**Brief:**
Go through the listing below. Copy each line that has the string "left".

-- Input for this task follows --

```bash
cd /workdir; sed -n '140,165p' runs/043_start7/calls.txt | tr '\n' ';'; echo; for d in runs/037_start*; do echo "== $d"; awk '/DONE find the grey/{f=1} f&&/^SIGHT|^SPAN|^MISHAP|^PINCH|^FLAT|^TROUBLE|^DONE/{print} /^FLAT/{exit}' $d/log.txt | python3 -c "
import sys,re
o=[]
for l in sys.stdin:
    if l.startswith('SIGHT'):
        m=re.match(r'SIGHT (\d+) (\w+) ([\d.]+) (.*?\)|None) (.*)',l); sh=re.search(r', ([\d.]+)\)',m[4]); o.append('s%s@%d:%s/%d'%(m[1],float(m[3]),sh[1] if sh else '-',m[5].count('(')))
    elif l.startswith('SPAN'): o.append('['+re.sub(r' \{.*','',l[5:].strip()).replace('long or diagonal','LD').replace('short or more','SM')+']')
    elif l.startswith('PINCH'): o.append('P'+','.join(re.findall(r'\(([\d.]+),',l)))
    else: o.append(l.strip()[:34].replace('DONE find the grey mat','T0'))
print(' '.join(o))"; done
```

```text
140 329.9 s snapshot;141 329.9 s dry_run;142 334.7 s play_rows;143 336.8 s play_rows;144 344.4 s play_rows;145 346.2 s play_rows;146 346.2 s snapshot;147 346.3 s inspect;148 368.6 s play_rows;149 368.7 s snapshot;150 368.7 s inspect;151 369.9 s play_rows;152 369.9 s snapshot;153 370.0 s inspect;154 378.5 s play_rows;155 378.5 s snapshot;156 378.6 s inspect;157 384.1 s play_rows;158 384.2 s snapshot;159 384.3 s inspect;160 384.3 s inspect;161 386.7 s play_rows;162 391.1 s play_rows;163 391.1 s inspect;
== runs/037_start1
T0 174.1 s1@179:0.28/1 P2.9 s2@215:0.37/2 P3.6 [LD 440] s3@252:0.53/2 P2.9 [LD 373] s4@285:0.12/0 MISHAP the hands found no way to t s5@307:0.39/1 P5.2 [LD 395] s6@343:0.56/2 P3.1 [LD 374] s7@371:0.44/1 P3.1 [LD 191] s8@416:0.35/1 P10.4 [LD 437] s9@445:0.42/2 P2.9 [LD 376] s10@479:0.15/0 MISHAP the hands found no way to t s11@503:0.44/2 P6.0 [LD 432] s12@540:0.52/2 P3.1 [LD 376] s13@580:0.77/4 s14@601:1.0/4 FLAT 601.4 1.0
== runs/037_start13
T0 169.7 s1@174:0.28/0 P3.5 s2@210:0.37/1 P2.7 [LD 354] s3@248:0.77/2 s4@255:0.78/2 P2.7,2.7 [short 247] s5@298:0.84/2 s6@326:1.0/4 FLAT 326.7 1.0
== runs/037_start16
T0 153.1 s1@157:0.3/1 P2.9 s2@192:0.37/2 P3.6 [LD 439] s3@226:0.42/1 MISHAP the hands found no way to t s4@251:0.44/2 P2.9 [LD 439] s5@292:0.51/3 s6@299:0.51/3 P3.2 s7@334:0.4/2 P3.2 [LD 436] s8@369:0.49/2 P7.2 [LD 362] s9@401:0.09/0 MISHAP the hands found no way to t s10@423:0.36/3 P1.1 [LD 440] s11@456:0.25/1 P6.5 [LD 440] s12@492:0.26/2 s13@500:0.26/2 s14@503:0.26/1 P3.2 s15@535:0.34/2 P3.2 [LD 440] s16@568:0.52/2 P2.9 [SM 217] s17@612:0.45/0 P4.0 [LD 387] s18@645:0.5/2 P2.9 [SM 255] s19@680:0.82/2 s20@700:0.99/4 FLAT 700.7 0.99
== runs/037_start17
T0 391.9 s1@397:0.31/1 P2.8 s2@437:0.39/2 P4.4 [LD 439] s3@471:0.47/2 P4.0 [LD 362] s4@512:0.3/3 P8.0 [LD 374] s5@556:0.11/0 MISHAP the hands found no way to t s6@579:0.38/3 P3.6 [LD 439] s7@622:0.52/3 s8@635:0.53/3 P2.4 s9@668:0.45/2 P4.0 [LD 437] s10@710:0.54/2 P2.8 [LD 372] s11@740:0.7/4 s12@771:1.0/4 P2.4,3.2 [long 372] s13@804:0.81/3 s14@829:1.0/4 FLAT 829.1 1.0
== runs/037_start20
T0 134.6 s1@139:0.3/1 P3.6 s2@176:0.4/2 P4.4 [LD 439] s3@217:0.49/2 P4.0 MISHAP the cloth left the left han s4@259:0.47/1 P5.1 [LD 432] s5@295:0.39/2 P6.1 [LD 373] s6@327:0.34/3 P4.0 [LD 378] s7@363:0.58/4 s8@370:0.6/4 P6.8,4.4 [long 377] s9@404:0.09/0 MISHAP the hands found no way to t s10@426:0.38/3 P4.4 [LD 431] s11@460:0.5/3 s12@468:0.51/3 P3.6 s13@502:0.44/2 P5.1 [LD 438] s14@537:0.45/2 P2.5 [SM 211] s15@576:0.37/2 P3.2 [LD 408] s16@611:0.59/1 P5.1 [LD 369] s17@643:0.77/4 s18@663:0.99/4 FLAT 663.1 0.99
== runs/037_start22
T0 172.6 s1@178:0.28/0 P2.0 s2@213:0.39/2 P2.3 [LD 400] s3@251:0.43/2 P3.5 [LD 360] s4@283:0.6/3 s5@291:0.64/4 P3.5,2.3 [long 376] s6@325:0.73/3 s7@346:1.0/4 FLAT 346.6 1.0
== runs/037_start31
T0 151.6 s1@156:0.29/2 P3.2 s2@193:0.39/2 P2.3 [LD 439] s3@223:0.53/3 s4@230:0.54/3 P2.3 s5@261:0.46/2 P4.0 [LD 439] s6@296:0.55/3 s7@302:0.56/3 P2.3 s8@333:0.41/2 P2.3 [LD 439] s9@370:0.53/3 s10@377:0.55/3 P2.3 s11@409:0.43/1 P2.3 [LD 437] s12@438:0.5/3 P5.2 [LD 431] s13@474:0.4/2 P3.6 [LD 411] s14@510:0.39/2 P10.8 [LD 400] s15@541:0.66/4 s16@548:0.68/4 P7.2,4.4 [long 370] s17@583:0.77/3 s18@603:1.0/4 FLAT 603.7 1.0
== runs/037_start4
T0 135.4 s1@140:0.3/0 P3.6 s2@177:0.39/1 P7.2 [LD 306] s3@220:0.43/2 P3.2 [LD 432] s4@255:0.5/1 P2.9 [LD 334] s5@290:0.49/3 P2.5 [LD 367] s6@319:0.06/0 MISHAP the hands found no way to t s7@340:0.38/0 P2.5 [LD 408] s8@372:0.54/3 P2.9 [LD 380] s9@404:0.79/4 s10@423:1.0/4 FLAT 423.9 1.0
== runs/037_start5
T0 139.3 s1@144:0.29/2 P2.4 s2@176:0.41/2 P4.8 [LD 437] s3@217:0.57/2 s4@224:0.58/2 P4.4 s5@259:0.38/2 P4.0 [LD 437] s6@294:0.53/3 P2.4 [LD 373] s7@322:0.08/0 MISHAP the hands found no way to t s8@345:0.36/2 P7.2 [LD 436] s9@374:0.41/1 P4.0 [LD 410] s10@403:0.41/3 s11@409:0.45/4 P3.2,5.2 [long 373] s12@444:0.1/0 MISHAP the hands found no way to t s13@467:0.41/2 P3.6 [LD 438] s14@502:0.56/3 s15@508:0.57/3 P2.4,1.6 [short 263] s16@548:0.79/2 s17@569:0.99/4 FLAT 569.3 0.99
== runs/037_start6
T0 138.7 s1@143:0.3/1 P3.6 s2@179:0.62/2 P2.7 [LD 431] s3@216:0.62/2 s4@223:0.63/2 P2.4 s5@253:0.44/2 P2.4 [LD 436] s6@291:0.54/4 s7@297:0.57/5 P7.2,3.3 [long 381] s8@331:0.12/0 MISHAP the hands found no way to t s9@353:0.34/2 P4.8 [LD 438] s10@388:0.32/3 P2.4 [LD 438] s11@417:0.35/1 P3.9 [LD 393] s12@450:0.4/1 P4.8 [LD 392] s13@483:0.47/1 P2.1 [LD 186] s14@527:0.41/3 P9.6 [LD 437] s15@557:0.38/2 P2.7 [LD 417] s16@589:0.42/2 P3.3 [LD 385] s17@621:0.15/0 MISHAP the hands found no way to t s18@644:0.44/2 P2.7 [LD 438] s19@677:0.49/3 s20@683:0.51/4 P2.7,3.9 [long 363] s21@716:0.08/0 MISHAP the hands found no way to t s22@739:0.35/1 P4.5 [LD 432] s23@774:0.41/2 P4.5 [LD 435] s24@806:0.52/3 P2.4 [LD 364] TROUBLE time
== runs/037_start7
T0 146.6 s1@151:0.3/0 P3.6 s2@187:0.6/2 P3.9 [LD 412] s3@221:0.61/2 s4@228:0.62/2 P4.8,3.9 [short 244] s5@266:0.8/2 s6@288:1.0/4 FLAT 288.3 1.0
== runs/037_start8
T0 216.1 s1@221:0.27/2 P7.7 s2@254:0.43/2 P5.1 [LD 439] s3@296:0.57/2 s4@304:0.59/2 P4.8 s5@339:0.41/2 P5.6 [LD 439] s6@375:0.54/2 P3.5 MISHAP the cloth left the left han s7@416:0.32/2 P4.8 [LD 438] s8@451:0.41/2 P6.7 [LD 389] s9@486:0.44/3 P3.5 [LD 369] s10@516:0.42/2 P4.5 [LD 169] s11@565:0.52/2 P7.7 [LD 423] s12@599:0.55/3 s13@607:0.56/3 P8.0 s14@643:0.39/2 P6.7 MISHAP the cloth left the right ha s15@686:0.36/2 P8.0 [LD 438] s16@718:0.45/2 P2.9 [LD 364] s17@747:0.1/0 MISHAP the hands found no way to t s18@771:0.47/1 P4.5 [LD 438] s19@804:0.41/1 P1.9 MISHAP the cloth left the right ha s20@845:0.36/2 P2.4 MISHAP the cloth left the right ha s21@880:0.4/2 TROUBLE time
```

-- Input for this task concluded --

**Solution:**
T0 134.6 s1@139:0.3/1 P3.6 s2@176:0.4/2 P4.4 [LD 439] s3@217:0.49/2 P4.0 MISHAP the cloth left the left han s4@259:0.47/1 P5.1 [LD 432] s5@295:0.39/2 P6.1 [LD 373] s6@327:0.34/3 P4.0 [LD 378] s7@363:0.58/4 s8@370:0.6/4 P6.8,4.4 [long 377] s9@404:0.09/0 MISHAP the hands found no way to t s10@426:0.38/3 P4.4 [LD 431] s11@460:0.5/3 s12@468:0.51/3 P3.6 s13@502:0.44/2 P5.1 [LD 438] s14@537:0.45/2 P2.5 [SM 211] s15@576:0.37/2 P3.2 [LD 408] s16@611:0.59/1 P5.1 [LD 369] s17@643:0.77/4 s18@663:0.99/4 FLAT 663.1 0.99
T0 216.1 s1@221:0.27/2 P7.7 s2@254:0.43/2 P5.1 [LD 439] s3@296:0.57/2 s4@304:0.59/2 P4.8 s5@339:0.41/2 P5.6 [LD 439] s6@375:0.54/2 P3.5 MISHAP the cloth left the left han s7@416:0.32/2 P4.8 [LD 438] s8@451:0.41/2 P6.7 [LD 389] s9@486:0.44/3 P3.5 [LD 369] s10@516:0.42/2 P4.5 [LD 169] s11@565:0.52/2 P7.7 [LD 423] s12@599:0.55/3 s13@607:0.56/3 P8.0 s14@643:0.39/2 P6.7 MISHAP the cloth left the right ha s15@686:0.36/2 P8.0 [LD 438] s16@718:0.45/2 P2.9 [LD 364] s17@747:0.1/0 MISHAP the hands found no way to t s18@771:0.47/1 P4.5 [LD 438] s19@804:0.41/1 P1.9 MISHAP the cloth left the right ha s20@845:0.36/2 P2.4 MISHAP the cloth left the right ha s21@880:0.4/2 TROUBLE time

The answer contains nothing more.